Moreover, Plaintiff's took no action to compel discovery. Evidently, in January, 2006 Defendant answered interrogatories but failed to respond to questions regarding the class. However, Plaintiff candidly admits that he failed to move for more definite or responsive answers. In addition, Plaintiff failed to appeal Judge Arleo's order staying discovery or to make any motions during the pendency of this action that would have provided the necessary limited discovery on the class issues.

As stated in Judge Greenaway's original decision, the United States Supreme Court in Hoffman-La Rouche, Inc. v. Sperling, 493 U.S. 165, 171 (1989), observed that "class actions serve important goals but also present opportunities for abuse." Each of these allegedly wronged Loan Officers can bring their own individual claims against Weichert if such a cause of action exists. To otherwise certify a class on such little evidence may allow for abuse of the class action theory.

Since Plaintiff may bring his individual claim, there is no manifest injustice shown. Id. This motion to reconsider is denied.

Plaintiff is also moving to vacate the partial summary judgment granted by Judge Greenaway which Plaintiff did not oppose. In his motion to reconsider, Plaintiff claims that pursuant to the attached copy of an unsigned October 27, 2005 letter, the parties had agreed to stay the summary judgment motion pending further discovery.

Plaintiff does not allege that he would suffer any manifest injustice if Weichert Co. were dismissed from this action. There is no explanation why further discovery would be necessary in light of the affidavits attached to Defendant's original motion for summary judgment.
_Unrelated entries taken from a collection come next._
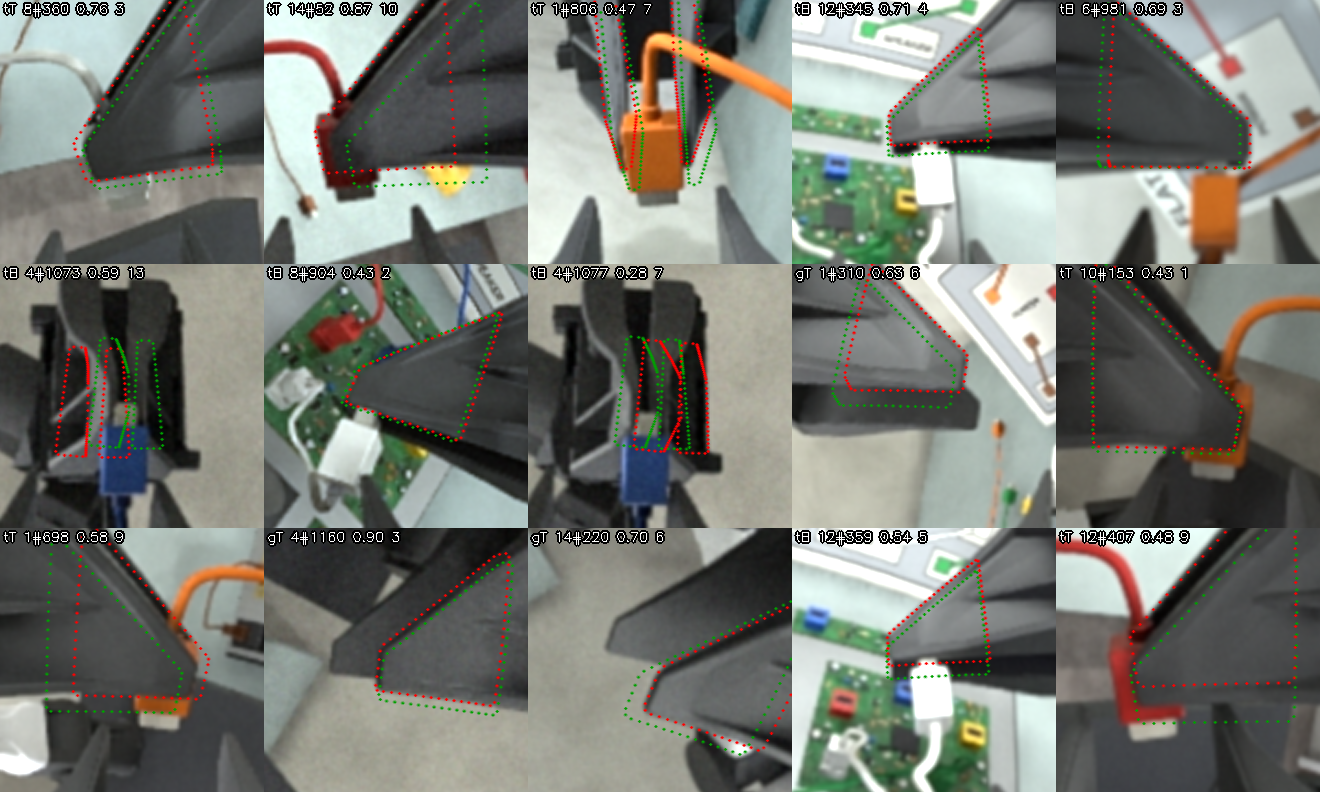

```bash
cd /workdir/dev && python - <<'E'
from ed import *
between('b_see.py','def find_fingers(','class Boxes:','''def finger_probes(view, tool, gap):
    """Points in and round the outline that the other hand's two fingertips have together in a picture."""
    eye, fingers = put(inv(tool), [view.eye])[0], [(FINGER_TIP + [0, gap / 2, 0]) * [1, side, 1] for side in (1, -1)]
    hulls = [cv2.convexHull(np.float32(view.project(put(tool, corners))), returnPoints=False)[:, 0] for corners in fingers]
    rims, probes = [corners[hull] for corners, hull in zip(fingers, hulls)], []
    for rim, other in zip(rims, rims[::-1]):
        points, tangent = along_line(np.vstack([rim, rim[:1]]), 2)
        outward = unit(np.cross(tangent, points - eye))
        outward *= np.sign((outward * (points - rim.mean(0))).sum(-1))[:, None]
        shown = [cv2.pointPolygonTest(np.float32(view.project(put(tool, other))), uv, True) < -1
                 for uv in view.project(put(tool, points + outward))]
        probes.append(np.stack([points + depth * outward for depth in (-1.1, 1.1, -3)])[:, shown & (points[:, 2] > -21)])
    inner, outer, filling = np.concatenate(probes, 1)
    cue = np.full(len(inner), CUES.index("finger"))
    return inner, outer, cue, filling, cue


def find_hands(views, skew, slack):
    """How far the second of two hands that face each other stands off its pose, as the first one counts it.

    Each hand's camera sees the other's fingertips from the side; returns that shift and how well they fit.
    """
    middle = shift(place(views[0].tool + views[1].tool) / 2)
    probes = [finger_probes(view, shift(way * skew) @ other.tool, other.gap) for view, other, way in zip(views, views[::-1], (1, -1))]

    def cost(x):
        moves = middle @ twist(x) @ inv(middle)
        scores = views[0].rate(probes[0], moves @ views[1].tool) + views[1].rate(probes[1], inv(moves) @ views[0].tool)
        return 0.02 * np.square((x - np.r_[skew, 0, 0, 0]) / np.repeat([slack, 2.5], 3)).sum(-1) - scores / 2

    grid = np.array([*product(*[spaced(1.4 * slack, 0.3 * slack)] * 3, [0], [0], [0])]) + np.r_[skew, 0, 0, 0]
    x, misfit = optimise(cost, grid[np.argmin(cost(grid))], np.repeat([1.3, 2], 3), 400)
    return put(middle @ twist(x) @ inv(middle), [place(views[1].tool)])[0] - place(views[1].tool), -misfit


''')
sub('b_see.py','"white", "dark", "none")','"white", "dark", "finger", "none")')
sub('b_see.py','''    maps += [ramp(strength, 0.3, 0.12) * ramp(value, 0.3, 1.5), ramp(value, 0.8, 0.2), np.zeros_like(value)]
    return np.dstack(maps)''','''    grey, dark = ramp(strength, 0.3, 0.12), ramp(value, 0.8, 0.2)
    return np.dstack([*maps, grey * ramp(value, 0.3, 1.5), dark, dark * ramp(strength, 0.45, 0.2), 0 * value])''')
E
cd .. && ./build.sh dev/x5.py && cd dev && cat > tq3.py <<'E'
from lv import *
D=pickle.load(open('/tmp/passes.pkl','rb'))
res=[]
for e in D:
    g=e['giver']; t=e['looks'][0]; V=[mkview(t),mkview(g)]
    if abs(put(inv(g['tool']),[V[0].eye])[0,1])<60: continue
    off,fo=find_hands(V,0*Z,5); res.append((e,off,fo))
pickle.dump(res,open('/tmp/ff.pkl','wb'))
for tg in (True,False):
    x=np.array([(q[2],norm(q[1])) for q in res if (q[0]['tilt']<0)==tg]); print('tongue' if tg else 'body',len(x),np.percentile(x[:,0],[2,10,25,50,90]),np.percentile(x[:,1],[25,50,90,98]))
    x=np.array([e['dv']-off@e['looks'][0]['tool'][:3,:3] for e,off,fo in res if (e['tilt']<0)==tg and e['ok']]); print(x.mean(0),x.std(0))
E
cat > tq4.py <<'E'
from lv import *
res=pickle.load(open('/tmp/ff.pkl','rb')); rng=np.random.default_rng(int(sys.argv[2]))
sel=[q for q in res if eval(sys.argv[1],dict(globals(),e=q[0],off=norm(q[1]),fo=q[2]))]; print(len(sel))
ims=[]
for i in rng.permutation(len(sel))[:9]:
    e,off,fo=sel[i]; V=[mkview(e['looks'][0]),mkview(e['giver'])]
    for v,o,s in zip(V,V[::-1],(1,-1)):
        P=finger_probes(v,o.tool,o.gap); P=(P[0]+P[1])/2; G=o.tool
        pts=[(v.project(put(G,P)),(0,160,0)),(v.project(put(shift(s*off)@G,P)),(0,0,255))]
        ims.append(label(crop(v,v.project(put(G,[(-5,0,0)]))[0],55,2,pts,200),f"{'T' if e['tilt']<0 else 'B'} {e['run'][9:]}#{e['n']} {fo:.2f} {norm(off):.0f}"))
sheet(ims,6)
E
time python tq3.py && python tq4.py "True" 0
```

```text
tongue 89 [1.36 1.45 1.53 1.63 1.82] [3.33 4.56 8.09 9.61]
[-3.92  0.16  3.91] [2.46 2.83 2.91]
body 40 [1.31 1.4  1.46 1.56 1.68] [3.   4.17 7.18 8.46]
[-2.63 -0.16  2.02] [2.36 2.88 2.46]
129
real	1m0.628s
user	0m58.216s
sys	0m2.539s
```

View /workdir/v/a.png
Defendant's reasonably presented argument to Judge Greenaway that Weichert Co. is merely a corporate entity not employing any loan officers and is not a proper party.

In closing, the Court notes that magistrate Judge Hedges recently permitted Plaintiff to amend its complaint to add a new Plaintiff. Nothing herein prejudices the new Plaintiff from seeking reasonable discovery. Motion for reconsideration of Plaintiff's motion for class certification is denied. Motion for reconsideration of Defendant's motion for partial summary judgment is denied.